Assim, embora o desporto seja muitas vezes aconselhado a quem sofre de ansiedade e stress, pode também não ser o adequado a quem não goste de praticar atividade física. “Cada um deve ter noção do que é saudável para si próprio”, volta a reforçar o especialista, uma ideia com a qual o presidente da Federação de Ginástica de Portugal concorda.
“Não devemos generalizar uma coisa que é diferente de ginasta para ginasta e de pessoa para pessoa. Todos reagimos de maneira diferente aos treinos e às competições”, defende Luís Arrais, que se mostra renitente em achar que a pressão possa estar na origem da desistência de Simone Biles, dado que “é algo com o qual esta jovem lida há anos”.
Saber pedir ajuda, quando o desporto pode ser, afinal, uma ajuda
E é aqui que a questão do apoio psicológico de torna fundamental. Não só para ajudar um atleta que saiba reconhecer que não está bem, mas logo desde o início do seu processo de iniciação na competição.
É nesse sentido que a Federação de Ginástica de Portugal assinou, na passada semana, uma parceria com a Ordem dos Psicólogos que visa, precisamente, “ajudar os atletas, desde o mais cedo possível, com ferramentas que lhes permitam combater os problema inerentes à competição, o lidar com o stress, com a pressão, conseguir manter o foco e a concentração durante mais tempo”, afirma Luís Arrais, para quem o mais importante é “intervir antes que haja problemas”.

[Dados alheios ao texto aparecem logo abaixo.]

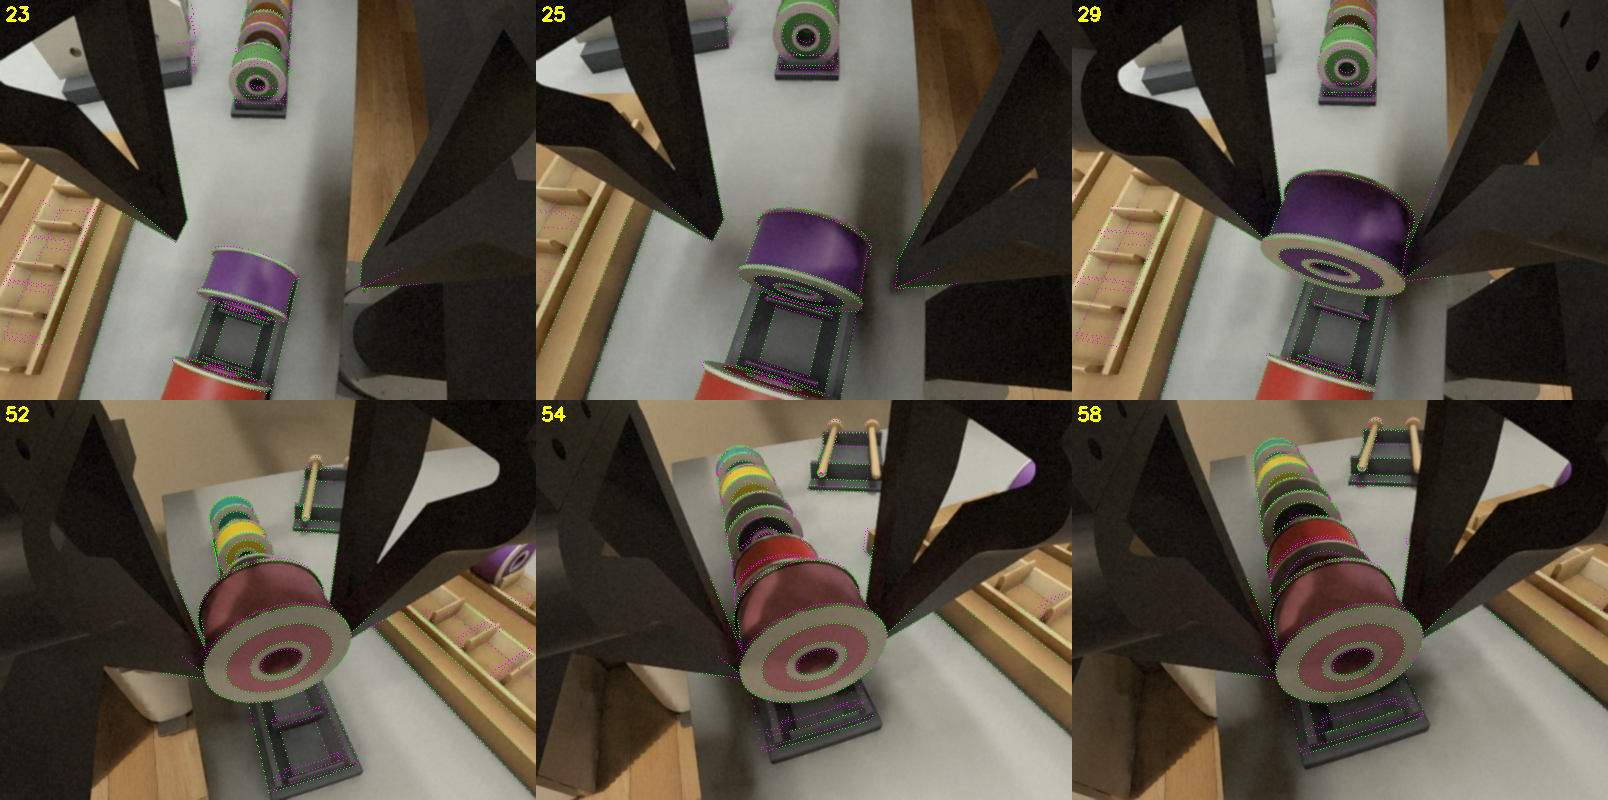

Saber pedir auxílio, como fez Simone, “tona-se relevante” porque ajuda a sensibilizar os seus pares e porque só assim permite ao outro perceber o que se está a passar, faz notar, por sua vez, Gaspar Ferreira, que levanta outra questão importante: a coragem de um atleta pedir ajuda, quando todos os dias trabalha numa modalidade que por norma ensina os atletas “a serem resilientes e capazes de, em momentos difíceis, não desistir”.
“É importante empoderar as pessoas a serem capazes de afirmar as suas dificuldades ao mesmo tempo que o desporto tem a capacidade de nos dar a tenacidade para em alguns momentos enfrentarmos aquilo que precisamos de fazer, que muitas vezes é extremamente difícil mas é preciso fazer”, reforça, dando a entender a complexidade da questão da saúde mental no desporto.
O regresso de Simone e a necessidade de reciprocidade
Simone Biles acabou por decidir marcar presença na última prova de Ginástica Artística dos Jogos Olímpicos. Um regresso aplaudido e desejado por muitos, mas questionado por outros. Se para o presidente da FGP – e segundo aquilo que ouviu “nos corredores” de Tóquio – este regresso pode indiciar que o problema de Simone poderia não ser especificamente um problema de saúde mental, para Gaspar Ferreira pode haver uma outra explicação.
“Acho que um atleta pode refletir sobre as suas experiências e ver o que é melhor para ele. Ele ter essa autonomia e maturidade para ouvir as pessoas à sua volta também é importante, diz o psicólogo, lembrando que “temos muitas pessoas que ficam aquém do seu potencial por não saberem ouvir”. Por outro lado, há a questão da “reciprocidade”.
Existe um equilíbrio pessoal que por vezes “leva a que as pessoas queiram corresponder às expetativas, porque ‘vivo numa comunidade e tenho o dever de reciprocidade’. Se recebo tanto também devo retribuir e essa é uma dimensão importante do desporto”, lembra.
Simone Biles voltou para arrecadar o bronze nesta última prova, um momento que pode ser importante para transmitir-lhe a confiança e apoio de que precisa para combater os seus próprios demónios. Recorde-se que o passado mais sensível da jovem – que inclui a toxicodependência dos pais e os abusos por parte do preparador físico da equipa norte-americana – também poderão estar na génese dos problemas com os quais atualmente se debate.
O seu exemplo deve, por isso, ser uma chamada de atenção – para pais, treinadores, clubes, federações e sociedade – para que estes jovens tenham um apoio que lhes permita praticar desporto de forma saudável.